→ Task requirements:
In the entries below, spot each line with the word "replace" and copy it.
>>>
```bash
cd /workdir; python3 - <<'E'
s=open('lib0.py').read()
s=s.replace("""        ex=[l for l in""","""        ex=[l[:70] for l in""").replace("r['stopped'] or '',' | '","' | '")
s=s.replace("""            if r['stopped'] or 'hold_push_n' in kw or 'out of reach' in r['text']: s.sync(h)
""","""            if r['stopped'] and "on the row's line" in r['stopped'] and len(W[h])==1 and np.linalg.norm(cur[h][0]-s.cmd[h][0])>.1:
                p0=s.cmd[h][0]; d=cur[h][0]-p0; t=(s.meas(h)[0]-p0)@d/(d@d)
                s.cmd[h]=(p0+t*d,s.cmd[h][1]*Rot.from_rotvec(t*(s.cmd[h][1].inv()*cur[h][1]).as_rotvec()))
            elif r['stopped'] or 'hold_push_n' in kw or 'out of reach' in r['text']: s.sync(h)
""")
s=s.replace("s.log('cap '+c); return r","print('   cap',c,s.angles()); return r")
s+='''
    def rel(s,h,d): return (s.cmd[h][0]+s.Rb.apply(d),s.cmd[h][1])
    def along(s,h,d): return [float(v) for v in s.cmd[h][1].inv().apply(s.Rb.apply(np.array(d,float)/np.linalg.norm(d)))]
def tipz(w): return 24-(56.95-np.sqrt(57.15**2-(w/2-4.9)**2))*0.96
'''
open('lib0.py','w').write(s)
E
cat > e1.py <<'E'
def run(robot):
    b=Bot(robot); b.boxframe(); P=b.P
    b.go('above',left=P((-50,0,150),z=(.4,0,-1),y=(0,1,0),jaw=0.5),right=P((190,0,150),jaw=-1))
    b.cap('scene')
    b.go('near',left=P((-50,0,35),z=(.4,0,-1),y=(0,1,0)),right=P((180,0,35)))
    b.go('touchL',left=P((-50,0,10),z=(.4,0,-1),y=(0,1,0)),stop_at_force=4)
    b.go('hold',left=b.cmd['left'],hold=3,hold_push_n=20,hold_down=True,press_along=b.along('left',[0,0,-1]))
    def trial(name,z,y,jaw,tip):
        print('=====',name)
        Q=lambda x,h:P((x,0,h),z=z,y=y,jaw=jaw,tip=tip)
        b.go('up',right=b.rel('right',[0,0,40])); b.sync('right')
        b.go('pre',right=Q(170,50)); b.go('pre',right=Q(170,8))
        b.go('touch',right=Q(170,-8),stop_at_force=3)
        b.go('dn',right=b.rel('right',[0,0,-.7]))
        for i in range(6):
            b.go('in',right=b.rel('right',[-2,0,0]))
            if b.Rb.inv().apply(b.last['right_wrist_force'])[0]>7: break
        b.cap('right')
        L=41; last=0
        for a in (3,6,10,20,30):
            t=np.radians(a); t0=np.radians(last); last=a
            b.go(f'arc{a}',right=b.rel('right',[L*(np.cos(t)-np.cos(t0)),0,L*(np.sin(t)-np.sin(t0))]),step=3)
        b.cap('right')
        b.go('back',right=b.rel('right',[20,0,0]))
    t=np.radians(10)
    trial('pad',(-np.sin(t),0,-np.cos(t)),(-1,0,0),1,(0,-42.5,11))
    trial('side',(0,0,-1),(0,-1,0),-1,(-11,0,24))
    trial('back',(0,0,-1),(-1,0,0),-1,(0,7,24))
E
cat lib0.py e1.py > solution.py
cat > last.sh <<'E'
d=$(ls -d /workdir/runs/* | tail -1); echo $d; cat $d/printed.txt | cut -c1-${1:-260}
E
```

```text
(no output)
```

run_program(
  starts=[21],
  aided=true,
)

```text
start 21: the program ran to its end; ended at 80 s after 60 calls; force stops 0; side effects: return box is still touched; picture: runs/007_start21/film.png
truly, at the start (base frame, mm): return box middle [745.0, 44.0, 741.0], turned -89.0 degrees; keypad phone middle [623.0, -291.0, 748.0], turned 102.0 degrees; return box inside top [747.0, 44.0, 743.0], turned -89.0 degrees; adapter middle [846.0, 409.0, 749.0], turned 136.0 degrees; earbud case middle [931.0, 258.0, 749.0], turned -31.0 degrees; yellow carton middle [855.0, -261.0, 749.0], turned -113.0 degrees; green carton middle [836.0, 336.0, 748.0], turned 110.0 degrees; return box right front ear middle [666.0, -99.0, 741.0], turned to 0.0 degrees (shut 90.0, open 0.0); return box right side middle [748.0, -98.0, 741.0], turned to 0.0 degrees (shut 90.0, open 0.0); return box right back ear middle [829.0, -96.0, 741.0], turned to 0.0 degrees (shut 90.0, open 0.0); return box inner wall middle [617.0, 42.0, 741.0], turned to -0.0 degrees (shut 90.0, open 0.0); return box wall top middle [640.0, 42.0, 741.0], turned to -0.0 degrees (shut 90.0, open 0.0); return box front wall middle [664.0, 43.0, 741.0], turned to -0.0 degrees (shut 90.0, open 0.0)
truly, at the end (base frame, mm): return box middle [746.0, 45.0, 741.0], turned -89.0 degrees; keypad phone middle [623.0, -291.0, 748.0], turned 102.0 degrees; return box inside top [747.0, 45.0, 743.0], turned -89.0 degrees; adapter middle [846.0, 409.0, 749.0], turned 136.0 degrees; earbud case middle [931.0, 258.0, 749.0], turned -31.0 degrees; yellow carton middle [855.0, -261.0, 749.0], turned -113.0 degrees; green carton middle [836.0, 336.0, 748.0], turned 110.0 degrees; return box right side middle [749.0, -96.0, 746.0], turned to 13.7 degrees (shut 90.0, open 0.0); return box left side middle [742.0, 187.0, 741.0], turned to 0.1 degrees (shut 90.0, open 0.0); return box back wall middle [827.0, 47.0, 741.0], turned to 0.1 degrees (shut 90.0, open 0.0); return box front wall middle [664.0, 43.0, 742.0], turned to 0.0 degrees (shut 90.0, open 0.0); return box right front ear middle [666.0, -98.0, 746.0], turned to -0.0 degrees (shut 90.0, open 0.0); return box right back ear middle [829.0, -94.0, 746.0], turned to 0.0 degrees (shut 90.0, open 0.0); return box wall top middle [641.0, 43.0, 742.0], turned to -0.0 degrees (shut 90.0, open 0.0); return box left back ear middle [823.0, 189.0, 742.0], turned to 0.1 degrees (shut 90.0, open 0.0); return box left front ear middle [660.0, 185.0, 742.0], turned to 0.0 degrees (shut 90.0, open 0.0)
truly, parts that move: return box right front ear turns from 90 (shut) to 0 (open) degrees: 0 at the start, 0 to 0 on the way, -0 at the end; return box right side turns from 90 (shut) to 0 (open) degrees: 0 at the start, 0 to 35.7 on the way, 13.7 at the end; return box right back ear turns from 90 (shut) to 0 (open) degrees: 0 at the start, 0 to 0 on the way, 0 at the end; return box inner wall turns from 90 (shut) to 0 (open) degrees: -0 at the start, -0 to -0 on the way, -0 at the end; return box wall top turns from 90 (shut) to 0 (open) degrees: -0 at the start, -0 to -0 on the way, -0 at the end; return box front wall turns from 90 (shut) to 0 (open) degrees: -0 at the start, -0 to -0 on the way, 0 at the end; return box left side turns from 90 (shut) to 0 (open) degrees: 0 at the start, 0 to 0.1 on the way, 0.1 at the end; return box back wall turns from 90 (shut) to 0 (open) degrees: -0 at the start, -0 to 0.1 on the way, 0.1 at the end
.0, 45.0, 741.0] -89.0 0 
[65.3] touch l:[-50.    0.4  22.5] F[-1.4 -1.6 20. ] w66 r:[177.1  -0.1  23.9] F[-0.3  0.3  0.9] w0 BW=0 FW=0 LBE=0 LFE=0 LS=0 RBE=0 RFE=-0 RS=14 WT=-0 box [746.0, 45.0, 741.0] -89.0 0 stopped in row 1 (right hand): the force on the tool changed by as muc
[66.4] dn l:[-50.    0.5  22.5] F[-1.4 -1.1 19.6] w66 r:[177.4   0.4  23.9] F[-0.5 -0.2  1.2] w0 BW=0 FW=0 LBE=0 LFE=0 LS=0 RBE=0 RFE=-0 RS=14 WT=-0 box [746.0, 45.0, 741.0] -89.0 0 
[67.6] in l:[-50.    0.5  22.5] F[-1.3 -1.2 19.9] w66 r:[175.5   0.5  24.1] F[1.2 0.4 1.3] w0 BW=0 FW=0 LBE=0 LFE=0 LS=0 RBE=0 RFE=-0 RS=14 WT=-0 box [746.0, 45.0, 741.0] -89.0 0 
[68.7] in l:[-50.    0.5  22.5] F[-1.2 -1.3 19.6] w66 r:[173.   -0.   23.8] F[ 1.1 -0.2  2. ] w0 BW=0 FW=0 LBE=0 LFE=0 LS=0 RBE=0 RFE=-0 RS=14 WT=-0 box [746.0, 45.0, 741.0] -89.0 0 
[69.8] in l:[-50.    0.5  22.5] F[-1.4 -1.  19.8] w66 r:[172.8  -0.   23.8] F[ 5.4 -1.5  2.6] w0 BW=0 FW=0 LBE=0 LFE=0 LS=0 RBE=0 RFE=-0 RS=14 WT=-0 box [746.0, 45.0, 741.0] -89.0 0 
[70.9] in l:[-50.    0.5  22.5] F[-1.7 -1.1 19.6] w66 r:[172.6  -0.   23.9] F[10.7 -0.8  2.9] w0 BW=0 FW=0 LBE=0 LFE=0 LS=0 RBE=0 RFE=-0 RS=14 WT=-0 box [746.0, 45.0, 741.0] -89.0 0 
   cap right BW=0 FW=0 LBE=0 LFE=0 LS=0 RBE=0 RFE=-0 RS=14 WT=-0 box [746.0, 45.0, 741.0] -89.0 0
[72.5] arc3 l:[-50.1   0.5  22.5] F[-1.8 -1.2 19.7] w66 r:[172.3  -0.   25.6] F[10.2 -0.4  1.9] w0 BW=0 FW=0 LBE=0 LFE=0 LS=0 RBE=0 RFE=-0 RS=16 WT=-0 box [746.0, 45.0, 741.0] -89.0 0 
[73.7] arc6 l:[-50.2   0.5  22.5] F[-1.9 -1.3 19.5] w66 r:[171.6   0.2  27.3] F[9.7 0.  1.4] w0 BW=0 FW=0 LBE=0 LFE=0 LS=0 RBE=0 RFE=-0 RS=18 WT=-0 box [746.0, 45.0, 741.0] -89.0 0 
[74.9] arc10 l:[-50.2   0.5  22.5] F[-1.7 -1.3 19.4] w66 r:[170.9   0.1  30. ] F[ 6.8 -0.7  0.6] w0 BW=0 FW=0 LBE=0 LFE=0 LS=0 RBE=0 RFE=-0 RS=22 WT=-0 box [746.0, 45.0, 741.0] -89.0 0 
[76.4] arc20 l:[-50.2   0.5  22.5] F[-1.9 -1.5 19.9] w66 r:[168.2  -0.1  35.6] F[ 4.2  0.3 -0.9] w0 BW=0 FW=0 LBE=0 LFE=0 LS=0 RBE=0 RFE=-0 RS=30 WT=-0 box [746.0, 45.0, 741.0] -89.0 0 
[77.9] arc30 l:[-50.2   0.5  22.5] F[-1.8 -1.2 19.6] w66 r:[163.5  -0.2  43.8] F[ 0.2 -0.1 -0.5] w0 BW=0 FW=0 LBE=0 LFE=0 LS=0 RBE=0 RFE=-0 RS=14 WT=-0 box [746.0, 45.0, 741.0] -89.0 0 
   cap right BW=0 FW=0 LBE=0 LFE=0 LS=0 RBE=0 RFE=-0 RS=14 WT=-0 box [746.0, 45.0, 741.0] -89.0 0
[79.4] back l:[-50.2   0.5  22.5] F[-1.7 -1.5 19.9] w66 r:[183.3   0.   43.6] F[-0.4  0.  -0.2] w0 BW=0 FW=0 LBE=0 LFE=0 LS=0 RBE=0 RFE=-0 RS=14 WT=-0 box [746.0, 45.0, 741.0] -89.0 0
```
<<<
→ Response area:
s=s.replace("""        ex=[l for l in""","""        ex=[l[:70] for l in""").replace("r['stopped'] or '',' | '","' | '")
s=s.replace("""            if r['stopped'] or 'hold_push_n' in kw or 'out of reach' in r['text']: s.sync(h)
s=s.replace("s.log('cap '+c); return r","print('   cap',c,s.angles()); return r")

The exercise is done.